Reporter: Ruisa Khoiriyah, Fransiska Firlana, Steffi Indrajana | Editor: Uji Agung Santosa
JAKARTA. Masalah semakin membengkaknya ongkos operasi moneter yang ditanggung oleh Bank Indonesia dan menyebabkan membesarnya lobang defisit neraca bank sentral, tidak dilihat sebagai sebuah persoalan oleh Gubernur BI Darmin Nasution. Darmin menilai, yang terpenting adalah penjagaan kondisi perekonomian dilakukan dengan baik meski untuk itu akan melahirkan konsekuensi berupa biaya.

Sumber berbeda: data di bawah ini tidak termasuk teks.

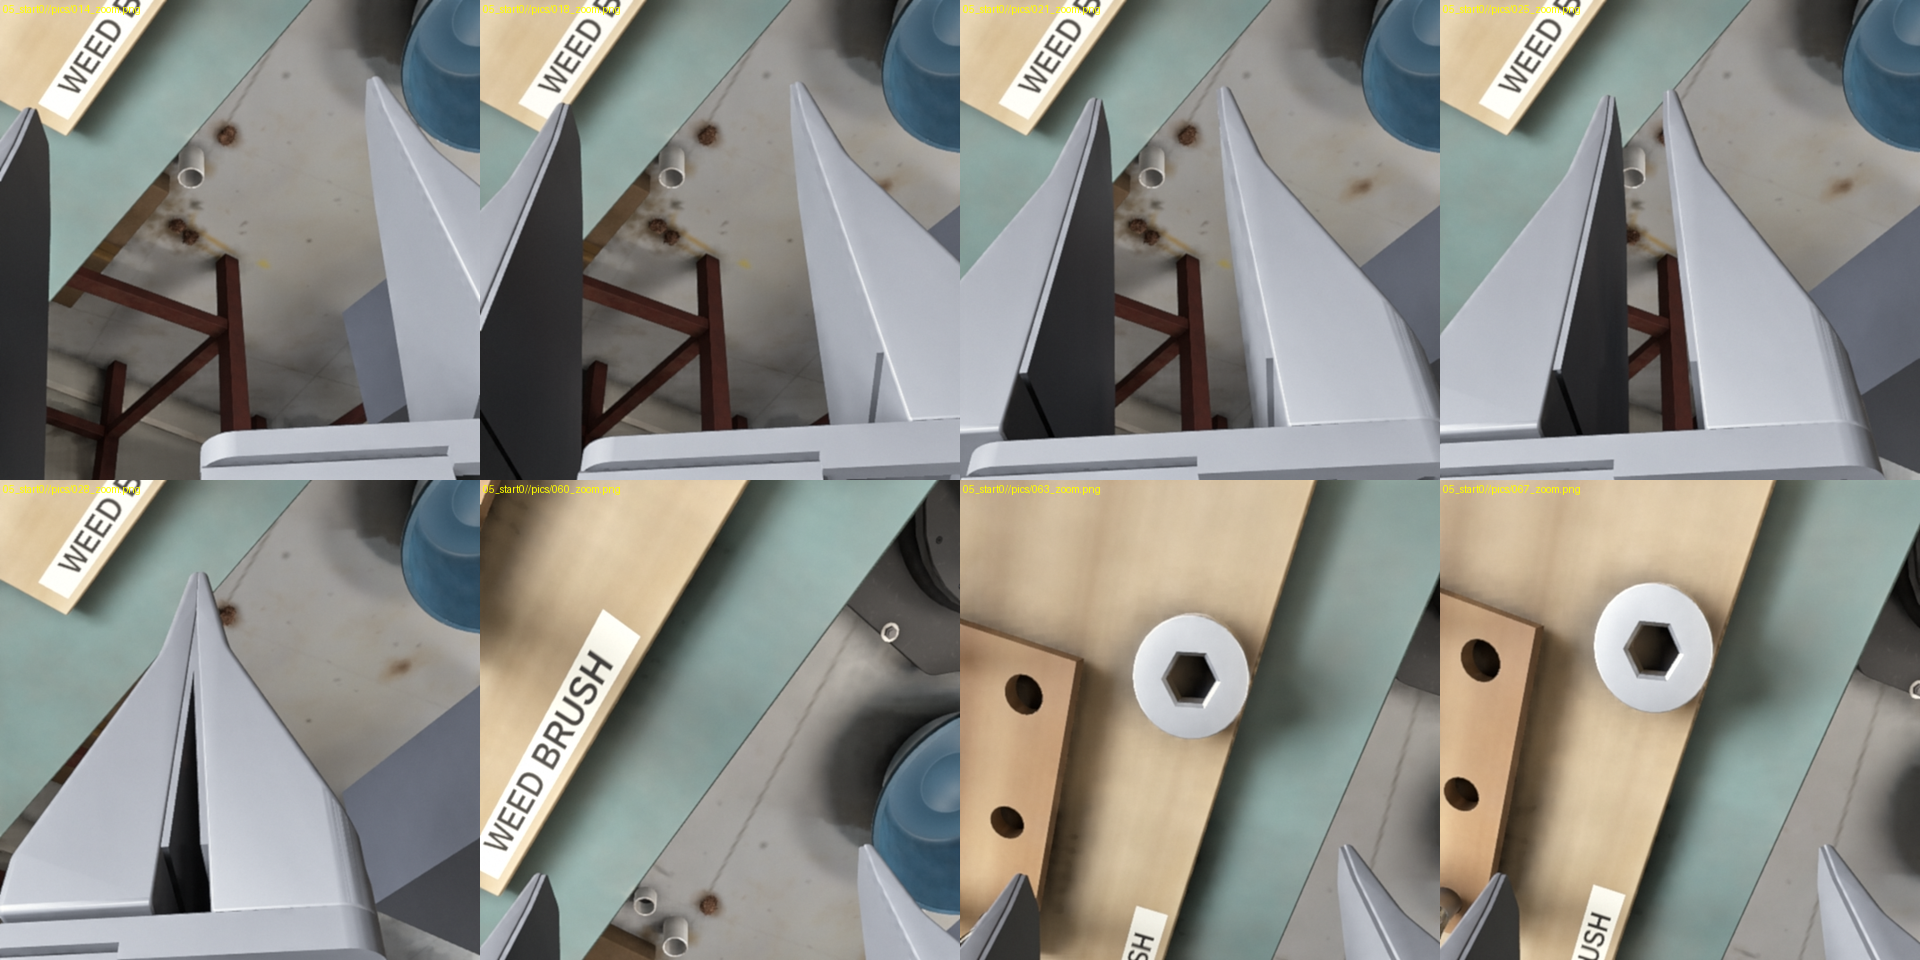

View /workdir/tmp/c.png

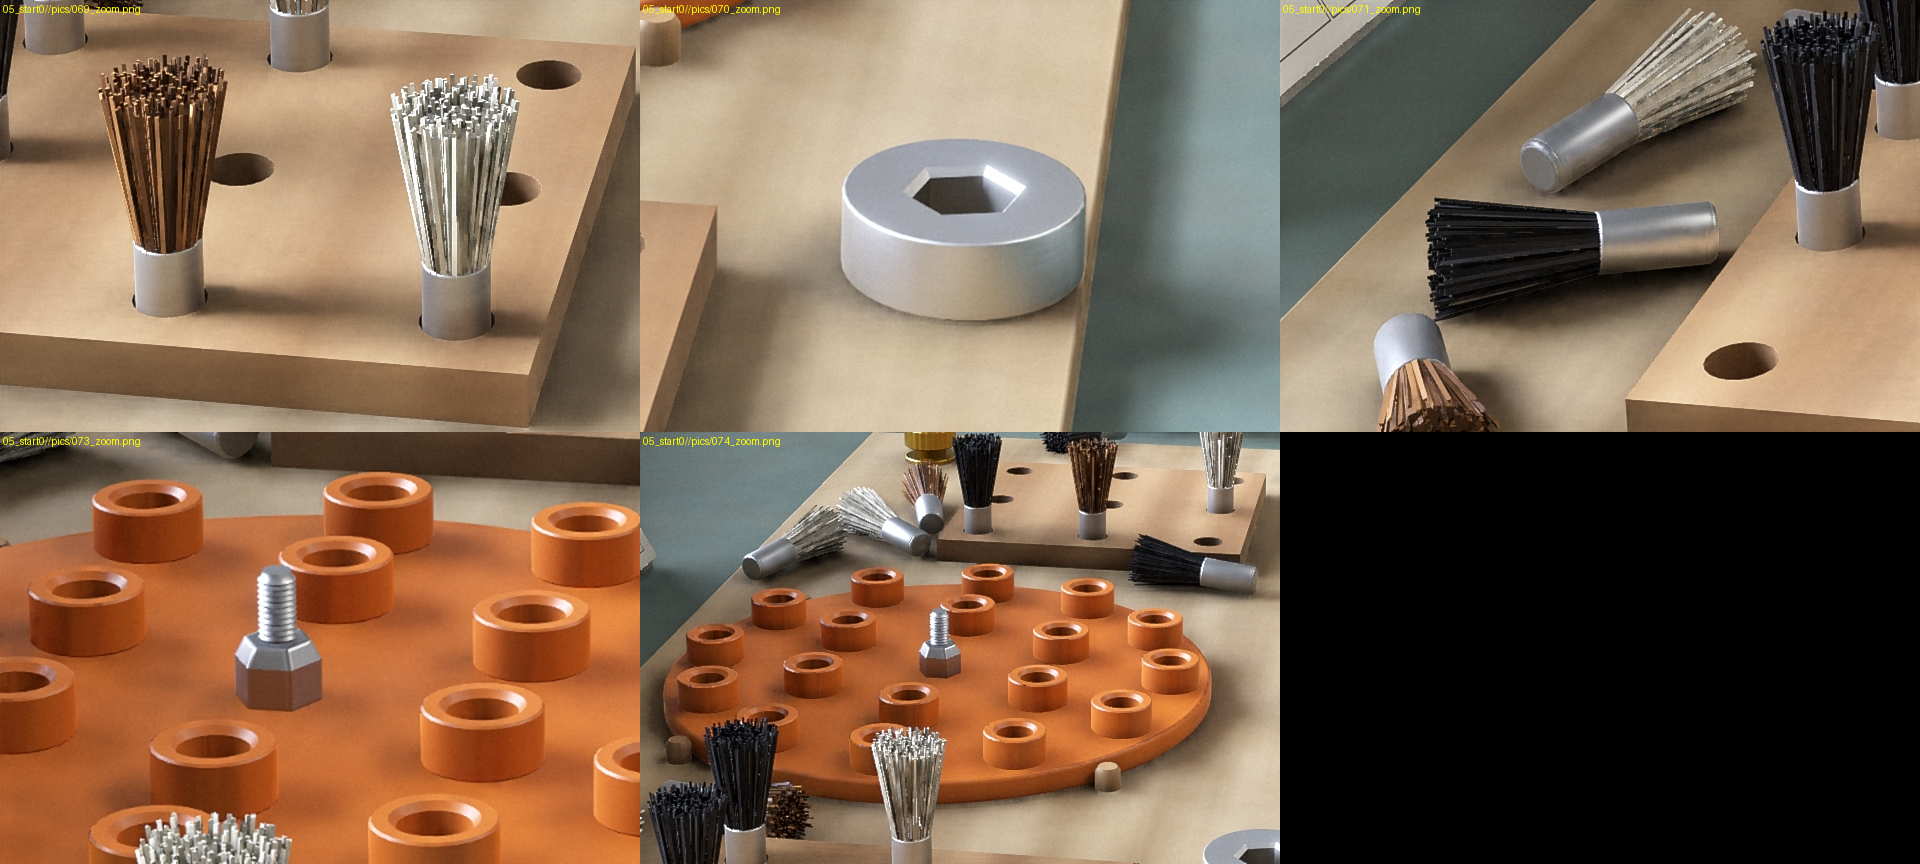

"Jika terjadi biaya itu nanti bisa dijelaskan lebih lanjut, tapi yang kita lakukan itu adalah untuk perekonomian kita. Di bank sentral di banyak negara tidak mempersoalkan urusan defisit, bahkan ada bank sentral yang urusan permodalannya tidak diatur dalam UU sehingga apapun yang terjadi defisit atau surplus tidak terlalu masalah," papar Darmin di Jakarta, Senin malam (25/10).
Di Indonesia, masalah permodalan bank sentral yaitu BI ada pengaturannya sendiri. Di mana ketika defisit modal BI sudah mencapai angka tertentu, maka pemerintah wajib menyuntikkan tambahan modal. "Di sini memang ada UU, tapi prinsip yang sehat dan benar adalah lebih mengedepankan ekonomi dan neraca keuangan negara," katanya.
Neraca BI tahun ini diperkirakan mencetak angka defisit hingga sebesar Rp 22,4 triliun. Naik ribuan persen dari defisit neraca tahun 2009 yang "hanya" sebesar Rp 1 triliun. Besarnya defisit tersebut tak lain karena semakin membubung tingginya ongkos moneter yang harus ditanggung oleh BI dalam pengelolaan moneter. Outstanding dana di Sertifikat BI saja mencapai Rp 400-an triliun. Biaya bunga SBI itulah yang menjadi salah satu penekan utama defisit neraca bank sentral.